A partir de esta consideración, se puede afirmar que las fronteras culturales e identitarias no siempre son coincidentes: no necesariamente cada miembro de un grupo social con una cultura compartida se siente parte de él. Asimismo, no se debe caer en la idea estereotipada de que las identidades delimitan fronteras fijas que constituyen mundos homogéneos en su interior. Grimson advierte que dicha uniformidad imaginaria no sólo pasa por alto las diferencias internas de los otros sino también las desigualdades y las heterogeneidades del nosotros.

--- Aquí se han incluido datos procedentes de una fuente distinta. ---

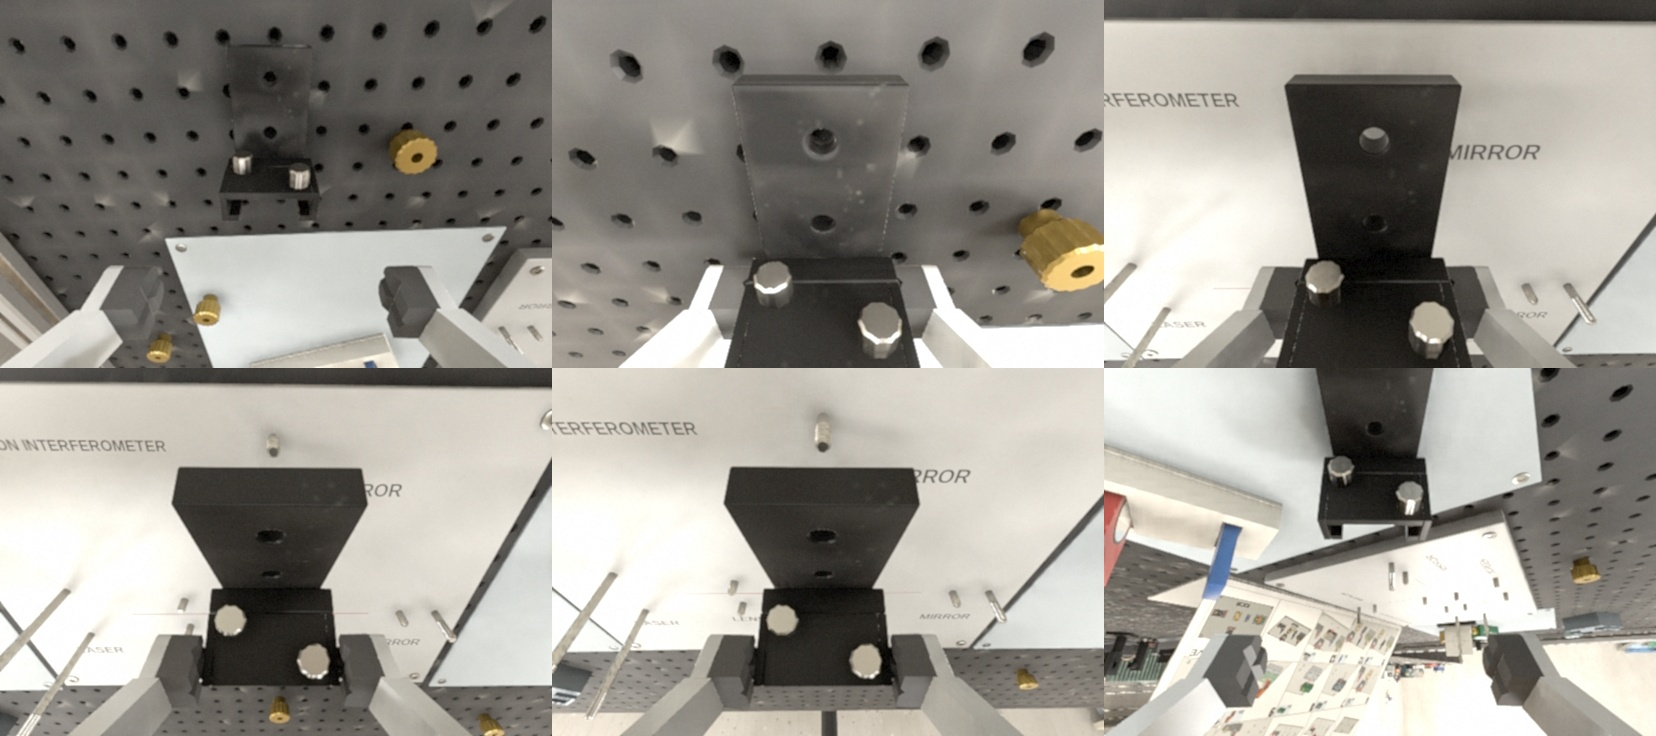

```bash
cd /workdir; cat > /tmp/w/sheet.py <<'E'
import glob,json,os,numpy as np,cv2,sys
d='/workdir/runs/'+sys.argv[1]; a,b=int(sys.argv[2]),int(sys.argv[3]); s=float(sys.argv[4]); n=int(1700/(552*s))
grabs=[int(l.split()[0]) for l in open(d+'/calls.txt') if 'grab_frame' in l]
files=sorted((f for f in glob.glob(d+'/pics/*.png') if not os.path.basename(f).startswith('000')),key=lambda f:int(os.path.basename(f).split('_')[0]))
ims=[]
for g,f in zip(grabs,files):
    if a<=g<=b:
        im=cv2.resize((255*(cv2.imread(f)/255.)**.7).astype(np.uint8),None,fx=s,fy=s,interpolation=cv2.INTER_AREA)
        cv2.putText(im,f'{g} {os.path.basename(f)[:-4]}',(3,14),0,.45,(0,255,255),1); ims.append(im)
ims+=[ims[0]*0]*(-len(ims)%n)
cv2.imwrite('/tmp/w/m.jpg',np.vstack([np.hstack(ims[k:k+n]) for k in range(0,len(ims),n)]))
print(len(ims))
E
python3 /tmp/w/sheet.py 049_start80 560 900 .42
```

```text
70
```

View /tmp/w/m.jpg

Los parámetros sobre los que se define la identidad han cambiado drásticamente en los últimos siglos. García Canclini (1995) propone pensar la identidad desde otros ejes, alegando que las identidades de las nuevas generaciones se organizan menos en torno a los símbolos como los de la memoria patria y pasan a configurarse a partir del consumo:

Las transformaciones constantes en las tecnologías de producción, en el diseño de los objetos, en la comunicación mas extensiva e intensiva entre sociedades –y de lo que esto genera en la ampliación de deseos y expectativas– vuelven inestables las identidades fijadas en repertorios de bienes exclusivos de una comunidad étnica o nacional (14-15).

Bauman (2005), sostiene que en el avance hacia la modernidad líquida se han perdido los anclajes sociales que hacen que la identidad parezca natural, predeterminada e innegociable. Los individuos dejan de atribuirla a elementos histórico-territoriales y pasan a buscar, construir y mantener relaciones con colectivos identitarios móviles que evolucionan rápidamente.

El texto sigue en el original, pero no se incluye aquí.